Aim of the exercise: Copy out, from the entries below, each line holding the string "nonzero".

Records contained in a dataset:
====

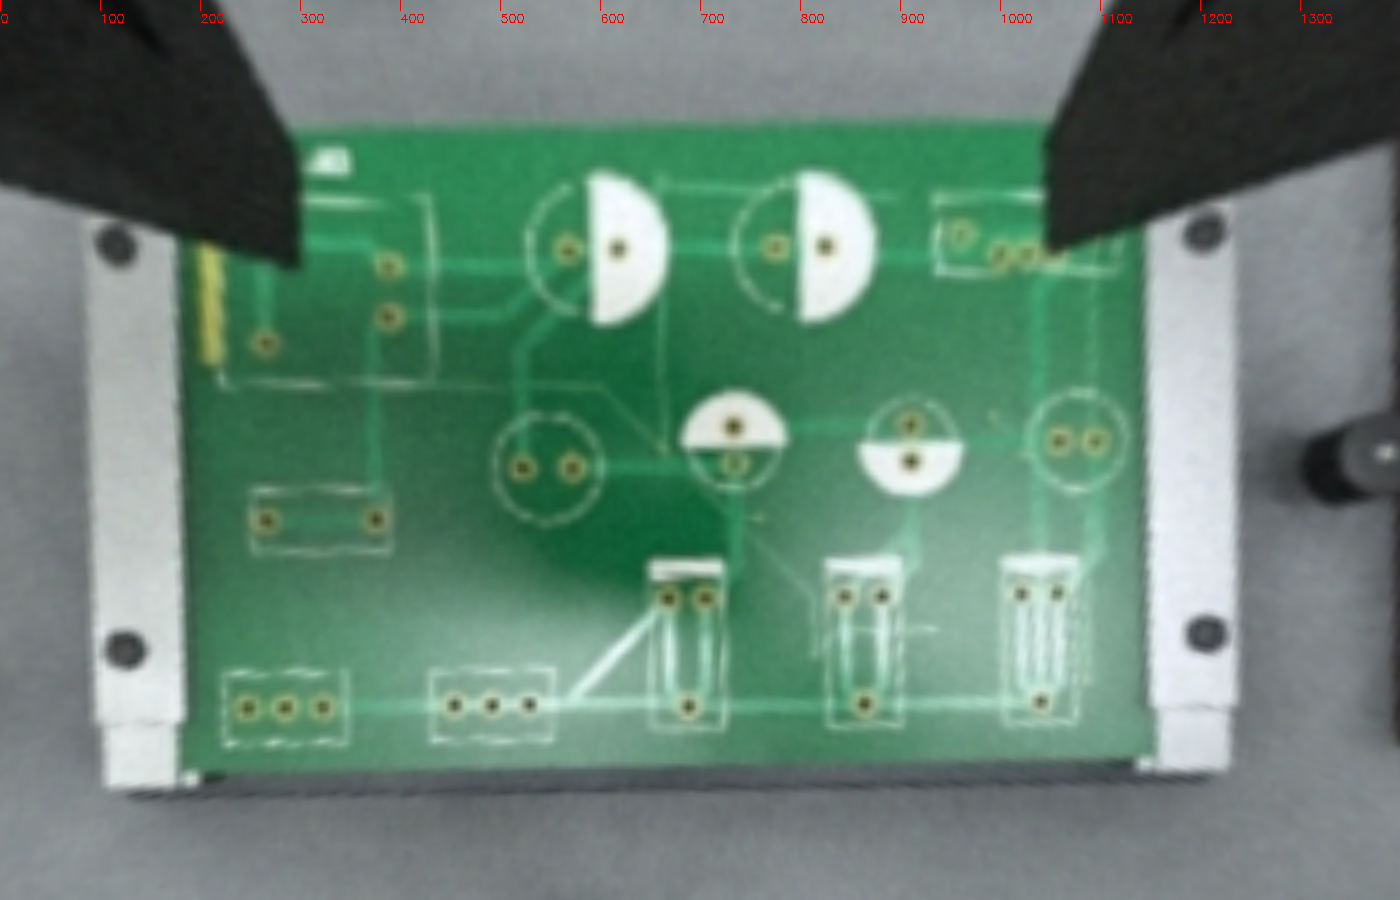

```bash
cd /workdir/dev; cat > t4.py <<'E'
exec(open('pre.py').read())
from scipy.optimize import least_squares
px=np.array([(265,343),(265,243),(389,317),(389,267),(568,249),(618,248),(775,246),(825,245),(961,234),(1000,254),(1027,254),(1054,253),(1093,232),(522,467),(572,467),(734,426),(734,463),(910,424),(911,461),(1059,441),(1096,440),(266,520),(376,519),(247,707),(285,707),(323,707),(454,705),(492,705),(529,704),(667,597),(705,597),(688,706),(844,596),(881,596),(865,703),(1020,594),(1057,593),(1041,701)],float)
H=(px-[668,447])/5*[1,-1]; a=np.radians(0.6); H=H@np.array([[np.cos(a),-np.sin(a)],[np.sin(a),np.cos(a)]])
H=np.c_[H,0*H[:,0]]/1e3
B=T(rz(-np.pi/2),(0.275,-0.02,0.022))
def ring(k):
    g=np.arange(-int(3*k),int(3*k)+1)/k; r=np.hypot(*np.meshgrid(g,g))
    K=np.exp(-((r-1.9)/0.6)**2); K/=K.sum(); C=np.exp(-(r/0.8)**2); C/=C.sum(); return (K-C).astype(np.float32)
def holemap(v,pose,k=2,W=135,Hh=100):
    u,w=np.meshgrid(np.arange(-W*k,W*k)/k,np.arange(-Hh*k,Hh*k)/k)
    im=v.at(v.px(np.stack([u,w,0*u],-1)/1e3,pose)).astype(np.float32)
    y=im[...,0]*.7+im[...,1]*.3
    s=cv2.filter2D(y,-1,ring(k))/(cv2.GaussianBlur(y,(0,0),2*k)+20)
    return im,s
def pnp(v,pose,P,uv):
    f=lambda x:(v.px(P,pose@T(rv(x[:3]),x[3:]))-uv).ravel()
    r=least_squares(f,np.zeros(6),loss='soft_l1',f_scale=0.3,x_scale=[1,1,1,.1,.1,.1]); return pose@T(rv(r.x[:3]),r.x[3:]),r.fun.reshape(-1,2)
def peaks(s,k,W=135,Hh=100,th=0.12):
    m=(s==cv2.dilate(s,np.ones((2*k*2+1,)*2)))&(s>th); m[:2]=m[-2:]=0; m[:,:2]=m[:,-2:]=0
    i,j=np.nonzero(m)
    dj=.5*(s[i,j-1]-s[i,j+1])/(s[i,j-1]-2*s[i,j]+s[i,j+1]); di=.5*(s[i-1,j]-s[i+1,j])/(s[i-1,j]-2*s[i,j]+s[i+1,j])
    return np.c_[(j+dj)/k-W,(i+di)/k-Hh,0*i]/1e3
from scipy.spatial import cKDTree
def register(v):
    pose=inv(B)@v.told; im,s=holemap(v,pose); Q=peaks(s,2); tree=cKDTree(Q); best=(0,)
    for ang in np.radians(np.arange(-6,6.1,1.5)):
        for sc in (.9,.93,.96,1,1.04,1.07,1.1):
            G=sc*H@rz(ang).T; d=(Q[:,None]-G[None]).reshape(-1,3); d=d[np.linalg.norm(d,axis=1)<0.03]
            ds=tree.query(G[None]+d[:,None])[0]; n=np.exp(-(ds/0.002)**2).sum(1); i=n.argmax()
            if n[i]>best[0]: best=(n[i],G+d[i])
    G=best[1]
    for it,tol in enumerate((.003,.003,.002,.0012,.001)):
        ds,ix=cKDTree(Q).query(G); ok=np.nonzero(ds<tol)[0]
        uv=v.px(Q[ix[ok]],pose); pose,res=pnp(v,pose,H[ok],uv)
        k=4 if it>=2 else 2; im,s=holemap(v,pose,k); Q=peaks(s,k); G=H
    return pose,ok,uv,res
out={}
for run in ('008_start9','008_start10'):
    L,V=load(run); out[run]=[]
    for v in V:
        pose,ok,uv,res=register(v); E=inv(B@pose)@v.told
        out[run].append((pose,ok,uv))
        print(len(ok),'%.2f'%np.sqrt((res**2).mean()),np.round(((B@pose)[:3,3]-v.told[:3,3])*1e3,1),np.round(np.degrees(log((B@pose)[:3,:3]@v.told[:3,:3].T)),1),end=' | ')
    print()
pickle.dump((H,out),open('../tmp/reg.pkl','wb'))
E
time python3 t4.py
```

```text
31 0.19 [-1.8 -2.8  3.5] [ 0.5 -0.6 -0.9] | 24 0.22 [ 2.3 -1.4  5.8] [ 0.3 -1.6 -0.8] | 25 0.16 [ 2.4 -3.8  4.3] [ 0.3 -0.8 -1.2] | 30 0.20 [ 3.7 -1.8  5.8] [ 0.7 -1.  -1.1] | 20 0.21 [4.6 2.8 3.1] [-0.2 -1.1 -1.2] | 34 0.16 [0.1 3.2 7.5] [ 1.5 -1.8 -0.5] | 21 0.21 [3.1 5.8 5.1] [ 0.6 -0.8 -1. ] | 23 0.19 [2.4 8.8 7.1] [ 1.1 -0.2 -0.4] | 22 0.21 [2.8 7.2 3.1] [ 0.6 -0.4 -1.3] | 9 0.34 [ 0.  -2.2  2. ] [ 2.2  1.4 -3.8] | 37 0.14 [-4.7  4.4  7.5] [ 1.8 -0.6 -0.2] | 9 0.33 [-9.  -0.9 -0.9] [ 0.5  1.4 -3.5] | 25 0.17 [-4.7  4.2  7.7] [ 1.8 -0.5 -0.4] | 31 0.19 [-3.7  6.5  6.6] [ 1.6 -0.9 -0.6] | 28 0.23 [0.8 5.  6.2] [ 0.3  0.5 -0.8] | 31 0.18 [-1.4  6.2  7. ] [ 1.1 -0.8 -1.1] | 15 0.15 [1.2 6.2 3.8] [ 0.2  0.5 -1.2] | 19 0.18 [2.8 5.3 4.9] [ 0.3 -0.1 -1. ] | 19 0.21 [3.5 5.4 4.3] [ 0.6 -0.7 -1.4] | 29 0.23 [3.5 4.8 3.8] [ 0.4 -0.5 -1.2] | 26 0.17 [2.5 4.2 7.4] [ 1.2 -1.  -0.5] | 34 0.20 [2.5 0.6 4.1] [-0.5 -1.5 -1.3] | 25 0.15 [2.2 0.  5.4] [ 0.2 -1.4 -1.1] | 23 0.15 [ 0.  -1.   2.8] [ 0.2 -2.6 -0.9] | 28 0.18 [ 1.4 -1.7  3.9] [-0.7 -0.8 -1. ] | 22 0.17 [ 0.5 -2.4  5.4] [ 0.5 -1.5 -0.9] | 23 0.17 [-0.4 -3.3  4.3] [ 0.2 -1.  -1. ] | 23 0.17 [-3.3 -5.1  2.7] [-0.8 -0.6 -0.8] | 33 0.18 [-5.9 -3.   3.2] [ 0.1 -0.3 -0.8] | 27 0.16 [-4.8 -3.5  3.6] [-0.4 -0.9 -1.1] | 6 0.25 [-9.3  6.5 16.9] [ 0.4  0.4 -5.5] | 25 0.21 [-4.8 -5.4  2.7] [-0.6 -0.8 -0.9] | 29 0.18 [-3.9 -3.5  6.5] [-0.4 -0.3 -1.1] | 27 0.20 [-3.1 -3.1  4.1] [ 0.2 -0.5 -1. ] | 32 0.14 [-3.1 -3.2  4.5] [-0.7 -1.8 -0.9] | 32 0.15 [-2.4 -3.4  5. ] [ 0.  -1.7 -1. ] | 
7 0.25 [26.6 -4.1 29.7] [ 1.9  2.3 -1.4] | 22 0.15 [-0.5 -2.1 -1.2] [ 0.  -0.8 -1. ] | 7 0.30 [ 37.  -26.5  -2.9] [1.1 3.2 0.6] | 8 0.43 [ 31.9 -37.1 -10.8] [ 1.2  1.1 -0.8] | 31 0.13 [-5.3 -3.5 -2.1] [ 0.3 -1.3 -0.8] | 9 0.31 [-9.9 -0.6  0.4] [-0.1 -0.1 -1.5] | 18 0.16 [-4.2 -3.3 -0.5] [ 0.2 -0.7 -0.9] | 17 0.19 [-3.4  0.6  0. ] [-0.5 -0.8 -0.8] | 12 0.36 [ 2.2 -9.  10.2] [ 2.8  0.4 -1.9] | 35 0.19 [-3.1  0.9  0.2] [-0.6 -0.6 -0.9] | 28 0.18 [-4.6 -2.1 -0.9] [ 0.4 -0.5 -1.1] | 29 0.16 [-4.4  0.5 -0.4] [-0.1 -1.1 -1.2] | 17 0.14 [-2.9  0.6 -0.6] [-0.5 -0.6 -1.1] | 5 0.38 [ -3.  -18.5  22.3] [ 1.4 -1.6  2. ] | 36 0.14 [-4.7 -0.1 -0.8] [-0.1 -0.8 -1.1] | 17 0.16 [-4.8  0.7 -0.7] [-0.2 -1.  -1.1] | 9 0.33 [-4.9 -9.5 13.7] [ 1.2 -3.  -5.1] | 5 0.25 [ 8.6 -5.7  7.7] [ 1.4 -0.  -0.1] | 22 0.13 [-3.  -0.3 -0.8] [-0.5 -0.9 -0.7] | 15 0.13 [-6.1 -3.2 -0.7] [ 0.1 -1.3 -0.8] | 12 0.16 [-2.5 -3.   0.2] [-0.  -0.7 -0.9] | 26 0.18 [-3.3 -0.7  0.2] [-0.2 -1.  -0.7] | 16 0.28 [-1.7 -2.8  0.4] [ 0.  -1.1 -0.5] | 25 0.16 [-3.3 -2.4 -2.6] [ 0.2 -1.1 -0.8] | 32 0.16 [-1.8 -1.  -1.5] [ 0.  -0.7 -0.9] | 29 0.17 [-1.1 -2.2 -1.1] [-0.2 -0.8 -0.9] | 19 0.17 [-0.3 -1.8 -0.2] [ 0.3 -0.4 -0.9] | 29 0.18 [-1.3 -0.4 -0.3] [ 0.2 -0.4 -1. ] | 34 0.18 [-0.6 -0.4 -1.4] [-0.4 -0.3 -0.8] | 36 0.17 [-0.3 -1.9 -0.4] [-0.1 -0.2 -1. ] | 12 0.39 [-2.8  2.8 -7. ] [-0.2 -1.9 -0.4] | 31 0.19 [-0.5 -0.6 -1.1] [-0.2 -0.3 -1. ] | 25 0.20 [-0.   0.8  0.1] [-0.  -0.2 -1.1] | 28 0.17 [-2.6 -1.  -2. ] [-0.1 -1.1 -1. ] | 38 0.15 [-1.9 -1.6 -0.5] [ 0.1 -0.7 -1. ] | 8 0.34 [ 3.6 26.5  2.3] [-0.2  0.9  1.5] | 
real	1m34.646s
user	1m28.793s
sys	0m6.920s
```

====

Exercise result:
    i,j=np.nonzero(m)
        ds,ix=cKDTree(Q).query(G); ok=np.nonzero(ds<tol)[0]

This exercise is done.